Vivemos numa época de cega obediência à moda, não só no vestir mas também em tudo o mais, inclusivamente, no uso obsessivo das palavras «politicamente correctas». E quem não conhecer um «chavão» entrado em circulação há pouco tempo, poderá ser apelidado de ignorante e analfabeto. O artigo que a seguir se transcreve foca, com a habitual clareza e frontalidade do autor, um caso que ilustra esta introdução.
Cuidados
João César das Neves
Jornal gratuito Destak, de 23 | 10 | 2008
Notícia recente: «Só três em cada dez portugueses sabem o que são cuidados paliativos» O que significa isto? Que o jornalista é parvo!
Toda a gente sabe o que é cuidar de uma pessoa a morrer. O que muitos portugueses desconhecem é o termo técnico que um punhado de especialistas deu a algo que se faz desde que o mundo é mundo.
Os jornais hoje acham que devemos saber estas coisas. O nosso tempo tem uma confiança cega nas possibilidades científicas de regulação da nossa existência. A vida tem de ser vivida dentro de um espartilho de teorias e modelos, técnicas e diagnósticos, regulamentos e sondagens, rigor científico e solidez epistemológica.
Tudo muito bem intencionado, só querendo melhorar a nossa existência. Que vida tão boa eles querem que nós vivamos! A verdade é que já nem temos poder sobre o nosso almoço. Amontoam-se os especialistas que sabem tudo o que deveríamos comer.
Directivas comunitárias já se arrogaram o direito de eliminar alguns dos nossos petiscos favoritos. Agora, pelos vistos, até querem ensinar-nos a morrer. Peço desculpa, mas até fico contente por tanta gente em Portugal não ligar à moda cultural do momento.

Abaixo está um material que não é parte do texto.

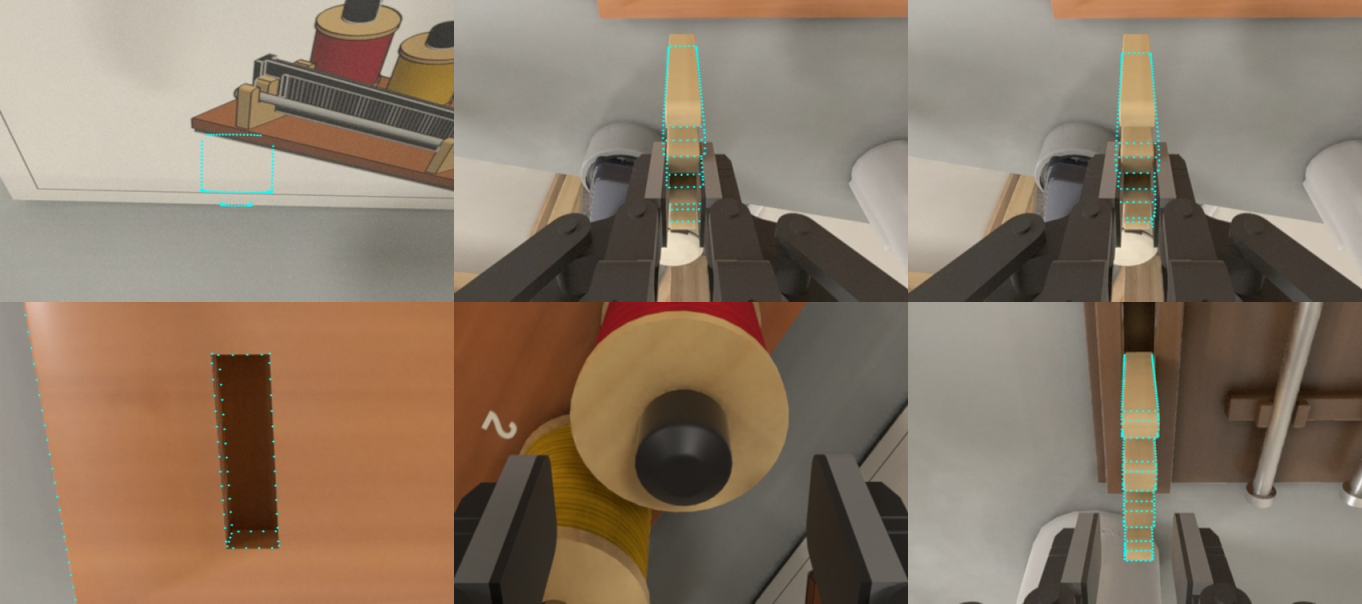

Isto não significa desprezo pelo valor daquilo que as ciências, técnicas e políticas têm para nos dar. Quando eu morrer espero ter por perto um especialista em cuidados paliativos.
Mas, muito mais importante, espero estar rodeado da minha família e amigos, num clima de amor e elevação. Não afogado em peritos que andaram anos na universidade para aprenderem a maneira como eu devia “bater a bota”.